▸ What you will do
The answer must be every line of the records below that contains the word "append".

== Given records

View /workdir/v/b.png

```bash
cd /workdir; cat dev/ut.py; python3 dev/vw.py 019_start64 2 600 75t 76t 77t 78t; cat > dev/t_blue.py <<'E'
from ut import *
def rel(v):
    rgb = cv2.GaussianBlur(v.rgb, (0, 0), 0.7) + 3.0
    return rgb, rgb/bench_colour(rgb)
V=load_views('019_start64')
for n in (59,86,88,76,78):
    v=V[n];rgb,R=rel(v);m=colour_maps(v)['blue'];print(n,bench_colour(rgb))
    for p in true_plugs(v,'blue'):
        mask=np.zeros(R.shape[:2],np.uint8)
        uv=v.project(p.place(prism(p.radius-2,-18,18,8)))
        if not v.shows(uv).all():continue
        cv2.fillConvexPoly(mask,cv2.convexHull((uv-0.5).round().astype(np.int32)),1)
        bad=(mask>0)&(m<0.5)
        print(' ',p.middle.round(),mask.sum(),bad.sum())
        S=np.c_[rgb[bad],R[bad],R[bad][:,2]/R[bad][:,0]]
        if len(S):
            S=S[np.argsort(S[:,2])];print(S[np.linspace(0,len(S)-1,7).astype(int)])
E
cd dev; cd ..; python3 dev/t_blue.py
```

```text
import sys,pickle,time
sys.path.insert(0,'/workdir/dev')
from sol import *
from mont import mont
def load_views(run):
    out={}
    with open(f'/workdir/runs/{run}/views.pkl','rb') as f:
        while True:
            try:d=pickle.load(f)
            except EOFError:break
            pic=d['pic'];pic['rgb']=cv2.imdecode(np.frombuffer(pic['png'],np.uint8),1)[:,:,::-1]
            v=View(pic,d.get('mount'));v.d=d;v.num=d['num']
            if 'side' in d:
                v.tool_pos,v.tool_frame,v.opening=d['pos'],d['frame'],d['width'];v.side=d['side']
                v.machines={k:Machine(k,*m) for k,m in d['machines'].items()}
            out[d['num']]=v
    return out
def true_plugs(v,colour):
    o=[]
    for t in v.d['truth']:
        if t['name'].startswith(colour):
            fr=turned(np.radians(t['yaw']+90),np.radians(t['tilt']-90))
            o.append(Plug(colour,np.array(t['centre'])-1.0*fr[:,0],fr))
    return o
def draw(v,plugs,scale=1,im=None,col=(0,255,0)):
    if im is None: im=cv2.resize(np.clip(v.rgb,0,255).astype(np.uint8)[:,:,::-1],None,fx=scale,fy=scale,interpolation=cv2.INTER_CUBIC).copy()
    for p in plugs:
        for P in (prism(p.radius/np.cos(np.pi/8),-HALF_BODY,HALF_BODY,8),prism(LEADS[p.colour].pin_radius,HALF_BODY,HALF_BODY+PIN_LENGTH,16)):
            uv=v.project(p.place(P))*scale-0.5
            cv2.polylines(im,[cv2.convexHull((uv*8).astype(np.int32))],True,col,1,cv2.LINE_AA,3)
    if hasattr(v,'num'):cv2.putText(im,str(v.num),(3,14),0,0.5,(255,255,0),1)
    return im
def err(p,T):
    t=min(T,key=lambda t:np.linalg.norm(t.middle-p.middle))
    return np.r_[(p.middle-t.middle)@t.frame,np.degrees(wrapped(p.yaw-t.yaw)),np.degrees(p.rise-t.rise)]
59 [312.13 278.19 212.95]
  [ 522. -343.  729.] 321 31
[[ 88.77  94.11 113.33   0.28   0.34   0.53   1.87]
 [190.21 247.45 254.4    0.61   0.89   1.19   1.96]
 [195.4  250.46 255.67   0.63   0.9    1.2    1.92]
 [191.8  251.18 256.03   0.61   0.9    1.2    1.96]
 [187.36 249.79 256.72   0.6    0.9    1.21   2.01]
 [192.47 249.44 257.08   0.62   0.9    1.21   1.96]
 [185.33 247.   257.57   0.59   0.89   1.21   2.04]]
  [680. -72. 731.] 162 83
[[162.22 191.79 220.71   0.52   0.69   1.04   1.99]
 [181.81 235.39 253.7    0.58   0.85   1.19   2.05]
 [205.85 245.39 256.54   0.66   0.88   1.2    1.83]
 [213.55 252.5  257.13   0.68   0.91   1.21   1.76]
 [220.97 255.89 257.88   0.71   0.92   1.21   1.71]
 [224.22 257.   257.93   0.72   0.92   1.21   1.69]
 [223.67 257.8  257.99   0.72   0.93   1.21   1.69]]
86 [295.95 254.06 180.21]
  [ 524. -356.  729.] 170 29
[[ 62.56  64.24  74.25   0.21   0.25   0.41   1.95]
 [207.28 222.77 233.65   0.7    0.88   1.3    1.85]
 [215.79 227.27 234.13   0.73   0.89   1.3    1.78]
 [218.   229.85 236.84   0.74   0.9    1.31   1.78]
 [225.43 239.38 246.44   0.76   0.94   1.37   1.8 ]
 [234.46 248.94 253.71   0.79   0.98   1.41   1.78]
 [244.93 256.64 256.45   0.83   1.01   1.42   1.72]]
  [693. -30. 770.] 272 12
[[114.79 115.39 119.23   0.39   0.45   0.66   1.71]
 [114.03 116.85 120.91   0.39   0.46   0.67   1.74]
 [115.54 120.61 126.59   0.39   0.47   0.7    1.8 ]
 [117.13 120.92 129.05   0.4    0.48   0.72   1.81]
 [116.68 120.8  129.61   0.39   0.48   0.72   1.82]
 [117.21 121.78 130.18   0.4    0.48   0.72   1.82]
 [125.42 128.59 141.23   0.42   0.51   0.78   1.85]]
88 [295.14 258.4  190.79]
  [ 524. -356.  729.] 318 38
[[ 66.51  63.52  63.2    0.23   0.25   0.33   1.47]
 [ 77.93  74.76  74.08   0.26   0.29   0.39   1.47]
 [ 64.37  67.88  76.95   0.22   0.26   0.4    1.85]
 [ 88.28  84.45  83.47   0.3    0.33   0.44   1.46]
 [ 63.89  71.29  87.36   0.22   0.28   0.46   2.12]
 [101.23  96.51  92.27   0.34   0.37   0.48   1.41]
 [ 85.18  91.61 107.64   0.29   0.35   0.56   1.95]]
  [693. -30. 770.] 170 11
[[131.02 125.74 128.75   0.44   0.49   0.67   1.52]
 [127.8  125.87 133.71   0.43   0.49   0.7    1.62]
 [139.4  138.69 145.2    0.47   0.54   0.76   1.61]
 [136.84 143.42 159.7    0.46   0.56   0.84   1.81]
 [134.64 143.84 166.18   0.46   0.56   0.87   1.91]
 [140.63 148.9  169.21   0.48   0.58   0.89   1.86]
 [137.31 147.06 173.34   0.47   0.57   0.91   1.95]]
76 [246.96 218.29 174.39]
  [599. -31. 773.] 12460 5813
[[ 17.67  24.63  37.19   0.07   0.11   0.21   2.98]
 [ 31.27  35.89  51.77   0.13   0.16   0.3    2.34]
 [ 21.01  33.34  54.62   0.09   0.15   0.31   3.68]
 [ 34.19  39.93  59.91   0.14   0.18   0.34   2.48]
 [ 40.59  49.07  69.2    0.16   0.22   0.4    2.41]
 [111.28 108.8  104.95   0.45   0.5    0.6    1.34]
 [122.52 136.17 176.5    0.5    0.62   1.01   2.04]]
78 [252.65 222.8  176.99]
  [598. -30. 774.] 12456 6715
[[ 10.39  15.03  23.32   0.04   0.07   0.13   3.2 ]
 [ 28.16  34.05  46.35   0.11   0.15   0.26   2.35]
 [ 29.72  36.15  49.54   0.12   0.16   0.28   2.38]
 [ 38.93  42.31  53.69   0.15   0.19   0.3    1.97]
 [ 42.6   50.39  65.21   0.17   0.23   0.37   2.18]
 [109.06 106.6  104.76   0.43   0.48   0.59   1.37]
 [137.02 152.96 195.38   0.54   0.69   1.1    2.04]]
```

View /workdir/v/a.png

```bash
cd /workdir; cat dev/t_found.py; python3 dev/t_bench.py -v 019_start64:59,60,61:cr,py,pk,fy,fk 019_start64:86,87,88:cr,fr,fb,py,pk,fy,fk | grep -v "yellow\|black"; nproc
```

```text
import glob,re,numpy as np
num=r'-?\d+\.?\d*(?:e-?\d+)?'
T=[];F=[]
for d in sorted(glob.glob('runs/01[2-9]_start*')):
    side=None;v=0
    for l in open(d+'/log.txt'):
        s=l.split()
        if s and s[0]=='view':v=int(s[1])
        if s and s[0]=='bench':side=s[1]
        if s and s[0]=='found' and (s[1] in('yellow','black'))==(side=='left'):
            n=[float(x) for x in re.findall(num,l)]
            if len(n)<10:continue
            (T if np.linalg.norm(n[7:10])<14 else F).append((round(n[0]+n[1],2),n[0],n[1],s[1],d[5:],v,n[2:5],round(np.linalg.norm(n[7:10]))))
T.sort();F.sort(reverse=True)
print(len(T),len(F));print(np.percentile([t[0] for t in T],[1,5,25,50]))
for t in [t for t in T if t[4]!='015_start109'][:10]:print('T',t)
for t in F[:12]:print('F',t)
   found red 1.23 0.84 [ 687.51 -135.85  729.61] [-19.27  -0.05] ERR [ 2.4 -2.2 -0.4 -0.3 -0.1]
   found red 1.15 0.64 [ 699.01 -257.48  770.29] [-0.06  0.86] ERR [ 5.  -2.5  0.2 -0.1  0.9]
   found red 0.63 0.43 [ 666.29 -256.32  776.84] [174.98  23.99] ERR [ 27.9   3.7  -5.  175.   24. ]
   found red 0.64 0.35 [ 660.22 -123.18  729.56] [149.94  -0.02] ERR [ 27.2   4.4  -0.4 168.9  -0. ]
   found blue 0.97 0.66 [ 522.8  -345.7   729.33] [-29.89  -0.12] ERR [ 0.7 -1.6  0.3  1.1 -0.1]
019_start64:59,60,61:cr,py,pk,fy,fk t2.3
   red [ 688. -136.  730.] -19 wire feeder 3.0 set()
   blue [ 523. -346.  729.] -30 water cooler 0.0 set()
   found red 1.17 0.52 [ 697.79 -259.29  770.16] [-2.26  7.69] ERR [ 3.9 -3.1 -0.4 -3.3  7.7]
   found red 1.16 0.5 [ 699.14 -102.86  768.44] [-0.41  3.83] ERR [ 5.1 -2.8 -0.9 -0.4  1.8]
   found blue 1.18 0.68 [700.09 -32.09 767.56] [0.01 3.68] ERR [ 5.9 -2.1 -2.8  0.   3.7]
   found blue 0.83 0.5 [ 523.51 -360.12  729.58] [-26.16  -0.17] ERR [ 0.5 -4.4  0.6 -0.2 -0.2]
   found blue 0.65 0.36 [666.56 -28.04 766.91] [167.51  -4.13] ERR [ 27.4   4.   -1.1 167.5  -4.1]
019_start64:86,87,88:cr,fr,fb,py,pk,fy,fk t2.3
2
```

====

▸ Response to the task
            o.append(Plug(colour,np.array(t['centre'])-1.0*fr[:,0],fr))
            (T if np.linalg.norm(n[7:10])<14 else F).append((round(n[0]+n[1],2),n[0],n[1],s[1],d[5:],v,n[2:5],round(np.linalg.norm(n[7:10]))))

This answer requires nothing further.